Tocca a Pier Luigi Bersani diventato segretario del Pd: “Occupiamoci di cose serie, come la riduzione del numero dei parlamentari”. Forse non lo erano abbastanza. L’8 aprile 2010 di nuovo Maroni sentenzia: “Se non faremo le riforme in 3 anni avremo fallito”. Missione compiuta. Il 9 maggio 2011 Berlusconi sostiene che “siamo l’unico paese al mondo con 1000 parlamentari”, e Anna Finocchiaro assicura che “il dimezzamento ci sarà entro settembre” (sempre del 2010…).
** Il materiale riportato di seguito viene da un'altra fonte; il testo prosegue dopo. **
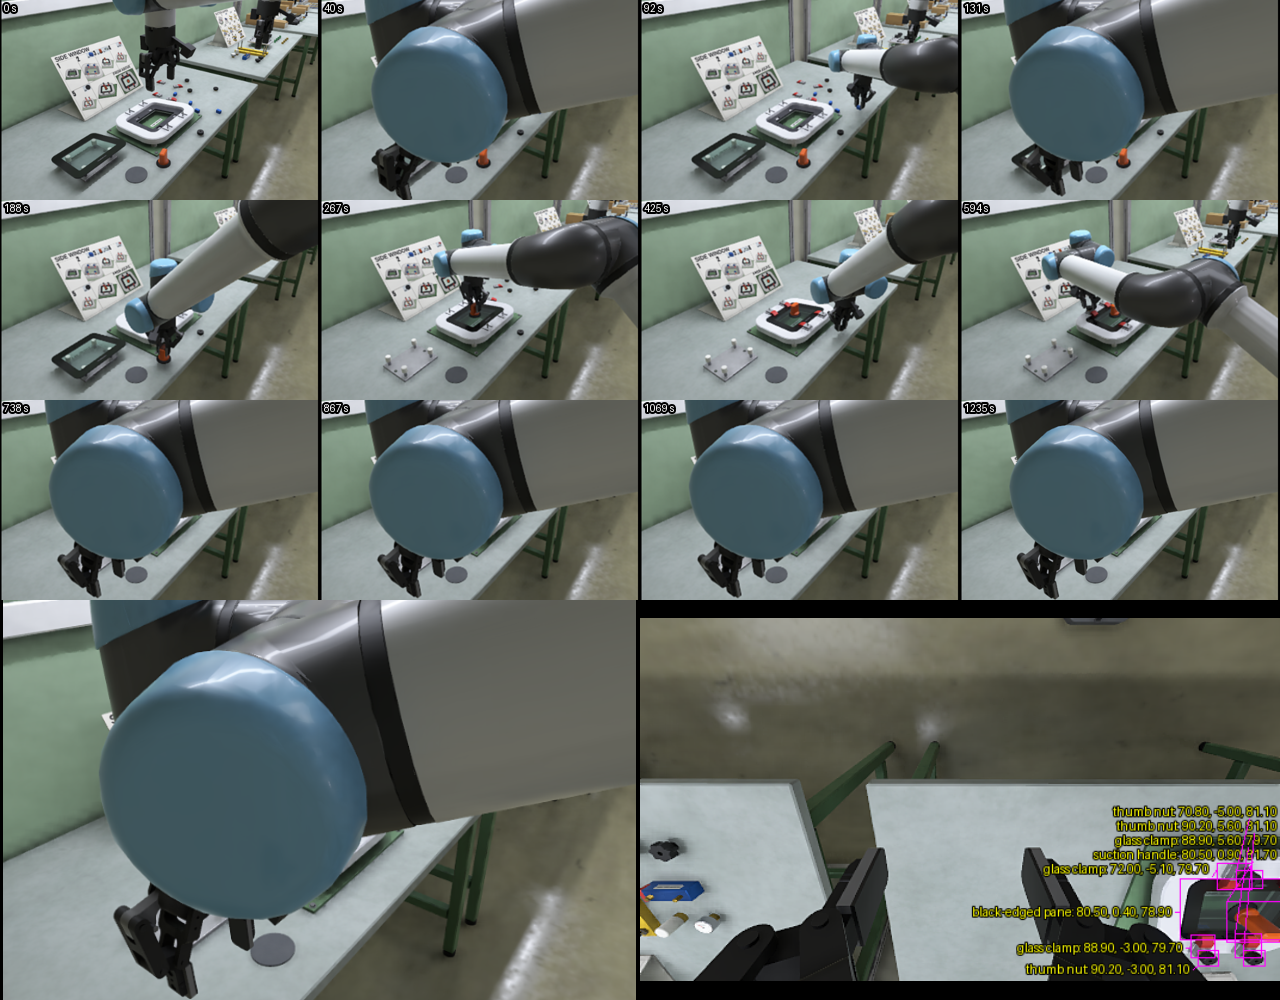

Il 9 settembre 2011 il Senato stava esaminando 6 ddl costituzionali. Dieci giorni dopo c’era un’intesa per 450 deputati e 250 senatori. Ancora niente.
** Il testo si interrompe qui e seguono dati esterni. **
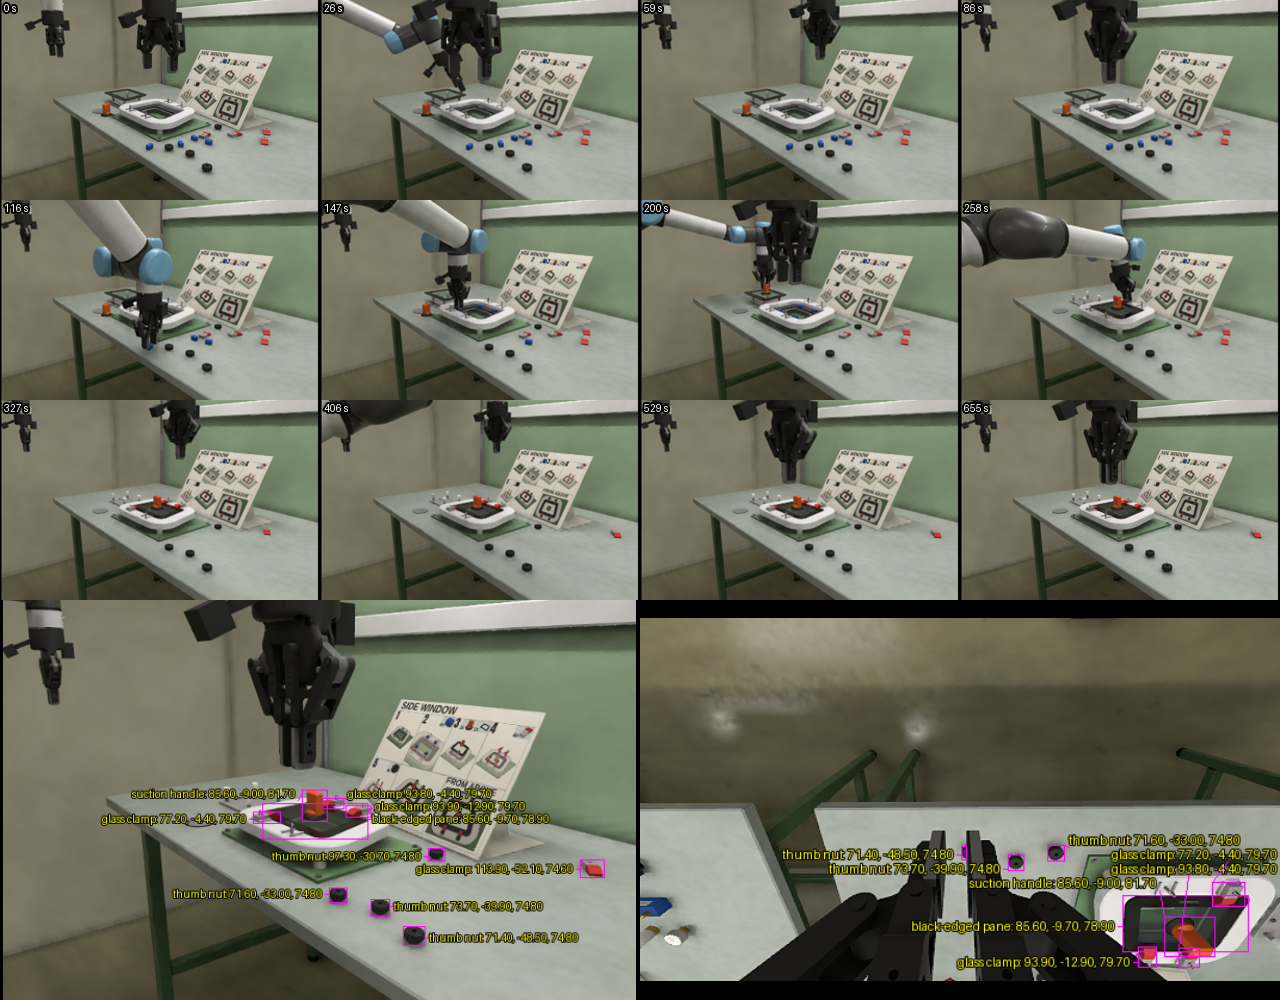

Il resto è cronaca delle ultime ore: un accordo ABC (Alfano, Bersani e Casini) sulla legge elettorale che prevede anche una serie di riforme costituzionali, compreso un taglio dei parlamentari al ribasso (500 e 250), che già scricchiola. Perché nei partiti maggiori sono in molti a rifiutare l’intesa. “É necessario che Alfano convochi il partito per discutere su un argomento vitale per la politica e per il Paese – ha dichiarato il senatore del Pdl Altero Matteoli – senza una sintesi le conseguenze possano essere gravissime”. Come quelle previste per il Pd da Arturo Parisi: “Il vertice del Pd, ovvero Violante per conto di D’Alema e Bersani, hanno intrapreso questo viaggio a ritroso, hanno fatto l’accordo con gli altri e poi lo sottoporranno all’assemblea a cosa fatta. Mi chiedo se i dirigenti non debbano tornare ai loro vecchi partiti. L’accordo è un imbroglio, perché la maggior parte degli eletti sarà scelto dalle segreterie dei partiti, questo è un porcellinum”. Ma anche i partiti minori non ci stanno. “Se la riforma della legge elettorale sarà quella che si legge sui giornali, ci sarà una reazione durissima, innanzitutto contro il Pd” ha minacciato Nichi Vendola. Se finirà come tutte le volte negli ultimi dieci anni, il leader di Sel può dormire sonni tranquilli.